Are you a victim of lazy emails?

November 23, 2015

We’re all aware of spam – it goes without saying. But the parameters of what is and what isn’t spam is changing, it seems. The literal onslaught in everyone’s inboxes is certainly affecting cut through. I’m still not sure that if I unsubscribe to one thing I am, in fact, subscribing to another – with my act of unsubscribing from a marketing email landing in my inbox, I’ve effectively proved I am a human being with a pulse, so it seems to keep on coming. Sound familiar? 

An article last week on The Guardian discussed the topic of lazy emails, aptly named ‘Death by spam’. Cory Doctorow, the author of the piece, talked about how, when he was in the desert in Nevada, he was unable to check his mail for some time. When he finally found a WiFi signal, he spent hours and hours sifting through spam to get to the important ones. It frustrated him so much that he decided to begin an anti-spam campaign, of sorts. 

He decided to laboriously unsubscribe by clicking the links at the bottom of the emails – something he’d not done before as he was wary of letting on that these emails had, in fact, reached their destination. 

The surprise came when he realised that almost all of the spam he had received was “legitimate” – it hadn’t been sent by con artists, but by businesses he was actually familiar with or had a relationship with (but had never actually agreed to be on their lists).

“Being legit isn’t a guarantee of good behaviour,” states Doctorow, who goes on to say that some of these companies have “perfected the art of annoyance”. He even says he found it almost funny that some emails he would receive after he’d unsubscribe would ask him whether he did so “in error”.

After his anti-spam efforts, he says he is down to 10% of the spam he received before. Some companies expressed concern/hurt, so he’d carefully explain that, while he would be happy to subscribe to their Twitter or receive personal emails from them, he wasn’t interested in receiving “that sort” of information.

I think what we can learn is that the message, the design and the personalisation (and by this I don’t mean just having my name on it!) is what matters. It’s about giving me the information I want as opposed to blanket messages. We all know that there is targeting and information about me and my online habits available to brands doing it properly, and those that take the time to use the software available – and correctly supply me with relevant information – will get my attention. 

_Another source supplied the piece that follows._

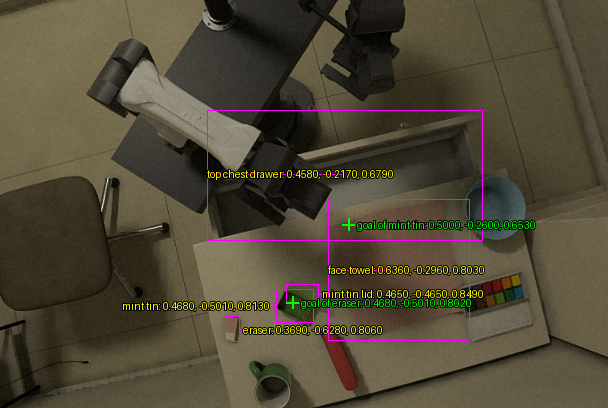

The problem is that not everyone is using the techniques, time and effort required to get this kind of cut through.  Do you bother to unsubscribe, or do you just delete because of the laborious process of unsubscribing to everything? And if the messages were well thought through and just for you, do you think it would truly make a difference? I am still indifferent, but I’m sure there is a place for non-spammy email marketing – if it’s done properly.